As Shaukat Khanum runs primarily on the generosity of donations it cannot afford to treat everyone. Admission is based on how curable you are, in terms of age, form of cancer and early stages. Depending on the odds you may be turned away and more often than not, those who are do not fully understand why. Despite this, everyone is entitled to receive counselling at the walk in clinic and this was where we would clarify misfortune. I sat across from countless individuals, informing them that they were dying and nothing could be done because they didn’t meet protocol. You learn to harden your heart to cope.

Once, a file turned up. A little girl, six or seven, stage one, leukemia- by all accounts a perfect candidate. It was a relief to be able to give good news for once and when that little girl was ushered in by her mother I wondered why the psychologist looked so defeated. Then everything stopped making sense.
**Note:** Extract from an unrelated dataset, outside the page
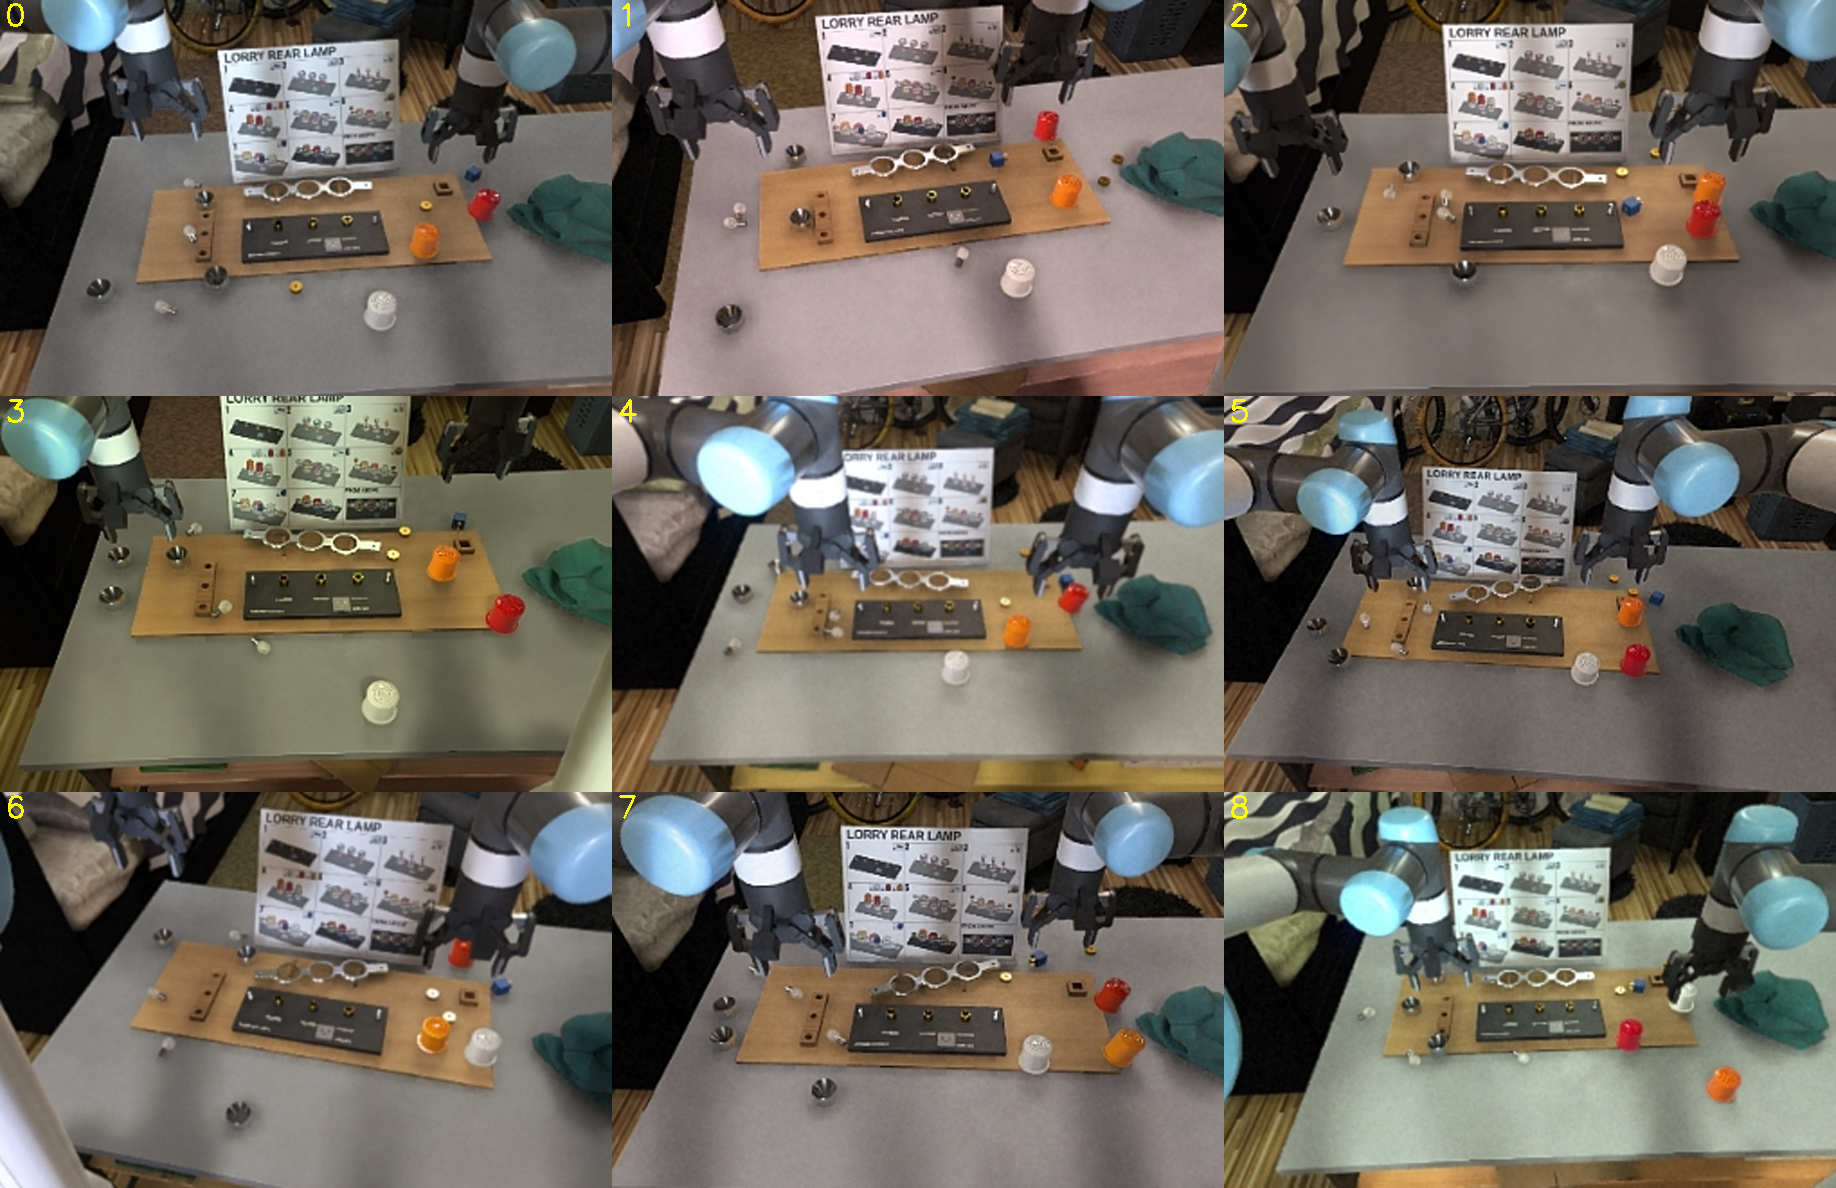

We would not be admitting her. Despite meeting the criteria to a tee she wouldn’t receive treatment. Why? Because at that time Shaukat Khanum did not have a doctor employed to lead the treatment of blood cancer in children – their only man had recently retired and a suitable replacement was nowhere to be found. The mother was inconsolable and the little girl pulled at her sleeve weakly, asking “Amma. Why are you crying?”.

It’s a powerless feeling, a bodily heaviness, sending a child away to die, knowing the cause is not something incurable, but limitations of money, geography and specialist availability. Nothing you say or do makes it better and it never gets easier. You transition repeatedly between painful emotions and being hollow, questioning the point of anything. You want to cry your heart out but you stay stonewalled as you tell a child she’s dying. Because this is your job. You pull the plug of your humanity and remain calm as the next patient comes. And the next. And the next. Because it’s hardly ever good news in the walk in clinic.

So you teach yourself to get used to it.

5 thoughts on “Everybody’s Dying: Working in a cancer hospital”

  1. This perfectly explains why psychiatrists commit suicide at rates about twice those expected [of physicians] and one out of every four psychologists has suicidal feelings at times according to one survey. This isn’t an easy job and not everyone can handle it.